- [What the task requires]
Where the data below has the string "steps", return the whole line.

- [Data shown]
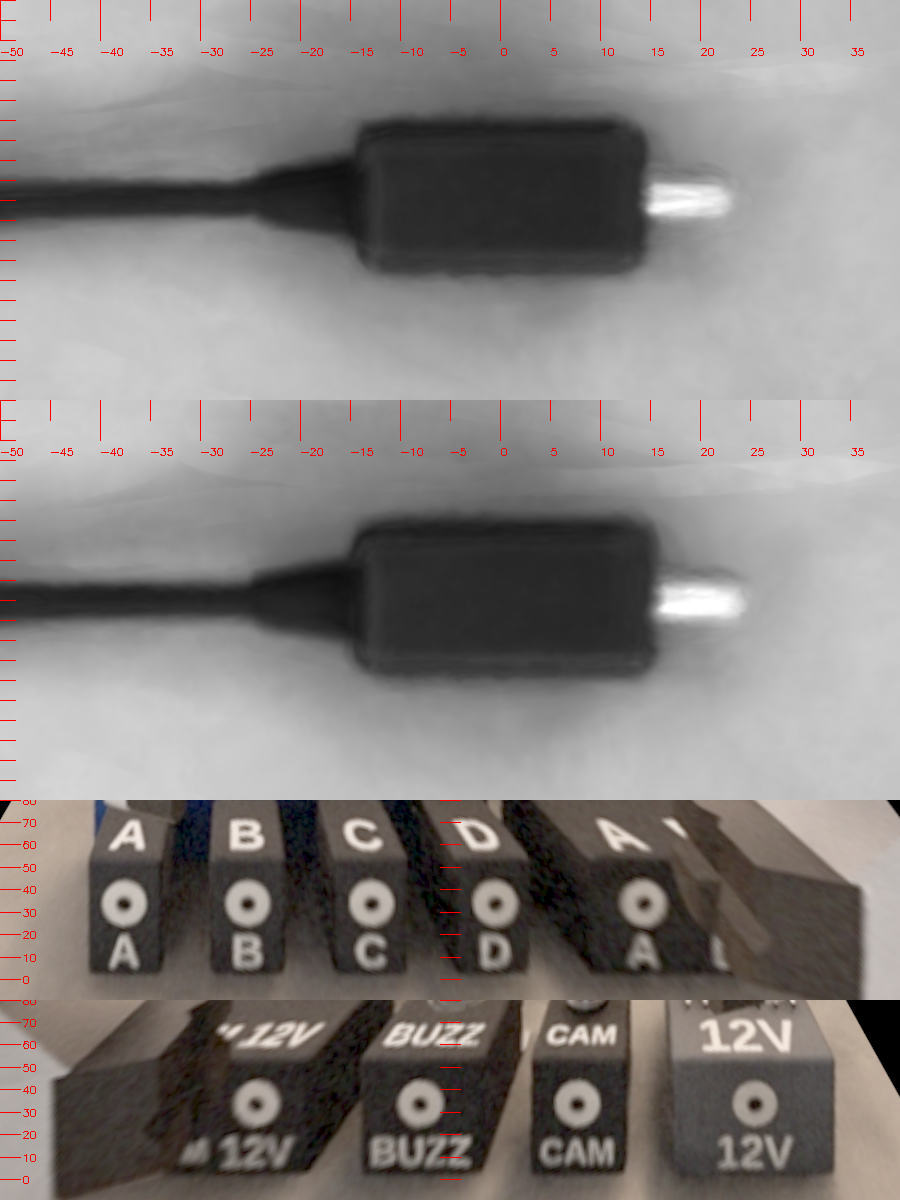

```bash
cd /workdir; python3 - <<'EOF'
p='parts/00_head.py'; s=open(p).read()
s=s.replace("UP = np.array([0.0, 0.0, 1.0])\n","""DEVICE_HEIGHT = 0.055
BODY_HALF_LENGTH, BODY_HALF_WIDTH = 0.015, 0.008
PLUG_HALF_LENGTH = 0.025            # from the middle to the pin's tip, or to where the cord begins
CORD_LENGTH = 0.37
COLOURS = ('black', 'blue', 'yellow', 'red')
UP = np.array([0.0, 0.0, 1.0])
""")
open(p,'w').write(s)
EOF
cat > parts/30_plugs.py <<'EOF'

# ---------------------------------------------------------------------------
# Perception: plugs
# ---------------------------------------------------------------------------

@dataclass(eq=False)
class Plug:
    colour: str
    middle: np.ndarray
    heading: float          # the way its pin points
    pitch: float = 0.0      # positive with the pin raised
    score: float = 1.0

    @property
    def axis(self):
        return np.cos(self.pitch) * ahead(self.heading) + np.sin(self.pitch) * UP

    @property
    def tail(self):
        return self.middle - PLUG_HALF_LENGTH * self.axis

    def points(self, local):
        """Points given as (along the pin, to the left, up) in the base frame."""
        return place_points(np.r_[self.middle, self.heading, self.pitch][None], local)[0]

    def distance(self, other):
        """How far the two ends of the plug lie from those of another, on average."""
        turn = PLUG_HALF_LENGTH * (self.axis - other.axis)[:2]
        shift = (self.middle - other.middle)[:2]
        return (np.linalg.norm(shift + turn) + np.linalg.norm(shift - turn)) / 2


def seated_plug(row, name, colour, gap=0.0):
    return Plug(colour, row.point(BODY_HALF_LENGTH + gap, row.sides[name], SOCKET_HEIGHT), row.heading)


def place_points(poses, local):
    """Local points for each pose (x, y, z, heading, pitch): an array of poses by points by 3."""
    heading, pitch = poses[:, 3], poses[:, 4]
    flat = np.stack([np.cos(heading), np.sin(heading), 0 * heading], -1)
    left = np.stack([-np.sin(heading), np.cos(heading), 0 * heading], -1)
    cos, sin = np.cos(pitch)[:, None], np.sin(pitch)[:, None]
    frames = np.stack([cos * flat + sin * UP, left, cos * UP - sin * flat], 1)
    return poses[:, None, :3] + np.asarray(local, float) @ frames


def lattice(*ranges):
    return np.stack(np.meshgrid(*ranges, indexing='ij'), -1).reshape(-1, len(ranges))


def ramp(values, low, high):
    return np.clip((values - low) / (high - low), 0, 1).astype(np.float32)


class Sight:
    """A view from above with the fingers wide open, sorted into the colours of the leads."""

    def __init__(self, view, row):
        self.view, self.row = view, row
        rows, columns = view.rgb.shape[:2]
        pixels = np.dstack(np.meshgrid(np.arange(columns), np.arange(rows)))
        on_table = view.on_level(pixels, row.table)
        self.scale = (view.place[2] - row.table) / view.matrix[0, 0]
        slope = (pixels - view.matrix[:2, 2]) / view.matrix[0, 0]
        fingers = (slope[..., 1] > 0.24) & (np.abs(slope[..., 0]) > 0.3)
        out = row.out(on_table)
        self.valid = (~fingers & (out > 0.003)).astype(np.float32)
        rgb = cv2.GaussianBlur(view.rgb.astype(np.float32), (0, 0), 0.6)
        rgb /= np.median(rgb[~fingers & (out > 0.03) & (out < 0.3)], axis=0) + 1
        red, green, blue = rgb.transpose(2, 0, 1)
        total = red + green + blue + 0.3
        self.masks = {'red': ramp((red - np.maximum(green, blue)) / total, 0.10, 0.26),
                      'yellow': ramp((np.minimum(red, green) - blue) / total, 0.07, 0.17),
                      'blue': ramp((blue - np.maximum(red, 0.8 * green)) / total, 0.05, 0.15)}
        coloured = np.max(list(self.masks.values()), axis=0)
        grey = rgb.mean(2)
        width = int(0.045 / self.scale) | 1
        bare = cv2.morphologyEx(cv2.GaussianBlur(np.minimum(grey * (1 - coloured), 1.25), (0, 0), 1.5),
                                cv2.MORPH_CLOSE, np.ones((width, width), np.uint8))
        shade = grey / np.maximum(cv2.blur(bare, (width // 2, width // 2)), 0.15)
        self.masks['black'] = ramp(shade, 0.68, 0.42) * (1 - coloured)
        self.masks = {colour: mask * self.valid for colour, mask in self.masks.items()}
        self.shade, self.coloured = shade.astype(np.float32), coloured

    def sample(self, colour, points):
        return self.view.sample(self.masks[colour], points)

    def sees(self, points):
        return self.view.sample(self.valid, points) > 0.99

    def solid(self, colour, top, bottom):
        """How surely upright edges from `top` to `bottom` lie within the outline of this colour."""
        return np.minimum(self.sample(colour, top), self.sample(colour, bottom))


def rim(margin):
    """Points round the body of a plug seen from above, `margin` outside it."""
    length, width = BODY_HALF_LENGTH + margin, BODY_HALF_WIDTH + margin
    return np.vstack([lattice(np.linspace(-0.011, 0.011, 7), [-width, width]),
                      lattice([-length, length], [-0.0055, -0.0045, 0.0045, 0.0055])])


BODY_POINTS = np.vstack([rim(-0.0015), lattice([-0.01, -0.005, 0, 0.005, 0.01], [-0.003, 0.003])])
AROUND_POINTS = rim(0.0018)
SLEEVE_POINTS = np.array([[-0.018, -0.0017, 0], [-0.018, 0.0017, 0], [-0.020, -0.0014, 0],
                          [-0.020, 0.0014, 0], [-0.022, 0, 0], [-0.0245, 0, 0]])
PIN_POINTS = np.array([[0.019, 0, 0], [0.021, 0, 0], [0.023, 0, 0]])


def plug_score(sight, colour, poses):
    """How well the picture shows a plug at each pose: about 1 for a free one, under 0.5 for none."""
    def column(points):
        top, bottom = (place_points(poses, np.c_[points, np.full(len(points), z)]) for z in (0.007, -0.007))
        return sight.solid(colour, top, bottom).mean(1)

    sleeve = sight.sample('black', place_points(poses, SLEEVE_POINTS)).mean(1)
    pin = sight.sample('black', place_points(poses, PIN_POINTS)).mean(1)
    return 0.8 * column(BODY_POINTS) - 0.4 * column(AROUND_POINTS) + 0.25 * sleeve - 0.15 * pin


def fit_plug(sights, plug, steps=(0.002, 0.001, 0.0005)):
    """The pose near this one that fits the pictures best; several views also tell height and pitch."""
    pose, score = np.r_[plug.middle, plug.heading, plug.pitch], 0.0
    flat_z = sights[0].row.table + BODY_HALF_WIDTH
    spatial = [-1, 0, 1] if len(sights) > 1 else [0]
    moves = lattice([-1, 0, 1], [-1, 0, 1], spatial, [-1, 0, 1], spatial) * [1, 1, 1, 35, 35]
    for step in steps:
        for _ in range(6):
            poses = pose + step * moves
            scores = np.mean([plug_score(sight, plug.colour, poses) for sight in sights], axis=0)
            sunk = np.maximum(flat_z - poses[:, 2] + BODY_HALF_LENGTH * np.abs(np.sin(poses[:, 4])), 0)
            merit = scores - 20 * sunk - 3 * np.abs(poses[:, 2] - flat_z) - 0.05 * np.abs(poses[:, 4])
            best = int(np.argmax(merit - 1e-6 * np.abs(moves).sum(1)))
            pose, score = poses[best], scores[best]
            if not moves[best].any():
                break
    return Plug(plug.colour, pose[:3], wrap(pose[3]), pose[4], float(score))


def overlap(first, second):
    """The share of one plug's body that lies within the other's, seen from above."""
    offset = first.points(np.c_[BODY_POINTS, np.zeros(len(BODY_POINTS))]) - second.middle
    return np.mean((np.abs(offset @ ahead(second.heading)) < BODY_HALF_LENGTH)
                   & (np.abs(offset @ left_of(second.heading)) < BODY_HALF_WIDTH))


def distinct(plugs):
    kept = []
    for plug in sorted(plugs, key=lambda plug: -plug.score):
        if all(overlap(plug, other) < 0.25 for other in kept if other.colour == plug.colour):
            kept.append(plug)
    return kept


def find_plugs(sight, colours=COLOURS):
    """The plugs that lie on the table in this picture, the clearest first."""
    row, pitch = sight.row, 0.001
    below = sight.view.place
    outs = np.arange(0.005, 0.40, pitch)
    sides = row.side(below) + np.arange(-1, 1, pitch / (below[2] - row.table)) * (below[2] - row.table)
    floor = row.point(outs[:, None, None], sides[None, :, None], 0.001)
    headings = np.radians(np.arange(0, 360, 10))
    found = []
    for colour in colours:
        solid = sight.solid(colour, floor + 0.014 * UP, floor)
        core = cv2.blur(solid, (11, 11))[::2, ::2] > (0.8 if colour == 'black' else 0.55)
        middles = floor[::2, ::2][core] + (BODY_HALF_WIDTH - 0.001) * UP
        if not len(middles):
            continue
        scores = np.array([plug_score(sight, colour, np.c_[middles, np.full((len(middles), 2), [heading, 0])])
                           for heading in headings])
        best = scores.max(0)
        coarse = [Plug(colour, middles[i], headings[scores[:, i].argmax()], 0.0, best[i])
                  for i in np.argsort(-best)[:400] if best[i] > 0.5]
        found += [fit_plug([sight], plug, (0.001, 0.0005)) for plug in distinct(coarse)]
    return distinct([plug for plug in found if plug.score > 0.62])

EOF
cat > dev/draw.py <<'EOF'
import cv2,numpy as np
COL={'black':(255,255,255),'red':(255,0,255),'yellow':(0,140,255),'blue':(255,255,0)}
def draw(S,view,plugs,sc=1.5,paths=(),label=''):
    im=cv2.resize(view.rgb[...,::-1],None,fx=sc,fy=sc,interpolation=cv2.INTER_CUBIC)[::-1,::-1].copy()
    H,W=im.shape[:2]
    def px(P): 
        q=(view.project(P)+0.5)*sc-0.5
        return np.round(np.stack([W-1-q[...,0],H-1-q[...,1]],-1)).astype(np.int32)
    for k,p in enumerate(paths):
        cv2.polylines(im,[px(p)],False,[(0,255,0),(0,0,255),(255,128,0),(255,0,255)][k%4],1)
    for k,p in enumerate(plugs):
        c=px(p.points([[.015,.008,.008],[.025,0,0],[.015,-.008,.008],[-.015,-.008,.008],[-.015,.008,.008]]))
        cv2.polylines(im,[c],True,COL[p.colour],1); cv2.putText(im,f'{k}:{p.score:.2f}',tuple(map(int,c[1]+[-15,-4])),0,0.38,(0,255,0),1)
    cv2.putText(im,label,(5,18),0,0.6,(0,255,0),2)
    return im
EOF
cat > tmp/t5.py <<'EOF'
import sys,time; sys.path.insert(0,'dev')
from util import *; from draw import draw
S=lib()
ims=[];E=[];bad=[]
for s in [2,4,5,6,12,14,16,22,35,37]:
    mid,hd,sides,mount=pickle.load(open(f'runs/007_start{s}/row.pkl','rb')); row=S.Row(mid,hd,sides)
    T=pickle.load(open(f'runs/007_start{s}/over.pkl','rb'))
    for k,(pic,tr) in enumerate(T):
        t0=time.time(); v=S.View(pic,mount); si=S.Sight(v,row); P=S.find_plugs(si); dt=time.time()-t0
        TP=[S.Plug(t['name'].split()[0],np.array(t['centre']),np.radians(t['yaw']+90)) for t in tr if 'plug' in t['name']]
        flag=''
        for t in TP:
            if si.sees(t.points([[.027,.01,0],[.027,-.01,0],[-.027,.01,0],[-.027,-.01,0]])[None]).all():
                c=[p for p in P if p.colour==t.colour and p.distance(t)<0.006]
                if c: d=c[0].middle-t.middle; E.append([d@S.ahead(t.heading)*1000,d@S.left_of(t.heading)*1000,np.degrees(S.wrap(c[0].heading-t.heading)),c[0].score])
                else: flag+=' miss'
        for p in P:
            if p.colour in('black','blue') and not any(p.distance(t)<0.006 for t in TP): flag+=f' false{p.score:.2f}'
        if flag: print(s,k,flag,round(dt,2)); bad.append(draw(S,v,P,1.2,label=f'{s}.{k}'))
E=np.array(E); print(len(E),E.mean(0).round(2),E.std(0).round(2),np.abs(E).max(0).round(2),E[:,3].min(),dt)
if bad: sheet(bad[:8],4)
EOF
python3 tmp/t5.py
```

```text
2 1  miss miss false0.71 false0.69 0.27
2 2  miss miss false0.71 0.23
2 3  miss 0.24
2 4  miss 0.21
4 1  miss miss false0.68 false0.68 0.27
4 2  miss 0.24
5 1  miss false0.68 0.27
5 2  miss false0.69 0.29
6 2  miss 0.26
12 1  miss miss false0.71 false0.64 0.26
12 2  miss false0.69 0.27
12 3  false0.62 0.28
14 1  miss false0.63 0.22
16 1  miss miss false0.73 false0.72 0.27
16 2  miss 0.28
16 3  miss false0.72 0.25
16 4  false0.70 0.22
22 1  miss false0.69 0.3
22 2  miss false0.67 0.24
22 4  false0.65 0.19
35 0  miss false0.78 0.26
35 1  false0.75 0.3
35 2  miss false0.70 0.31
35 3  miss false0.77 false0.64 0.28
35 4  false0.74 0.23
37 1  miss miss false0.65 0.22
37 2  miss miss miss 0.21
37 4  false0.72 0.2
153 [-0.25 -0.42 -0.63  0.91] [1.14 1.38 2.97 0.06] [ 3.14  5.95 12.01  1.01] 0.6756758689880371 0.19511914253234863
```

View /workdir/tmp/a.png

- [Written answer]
def fit_plug(sights, plug, steps=(0.002, 0.001, 0.0005)):
    for step in steps:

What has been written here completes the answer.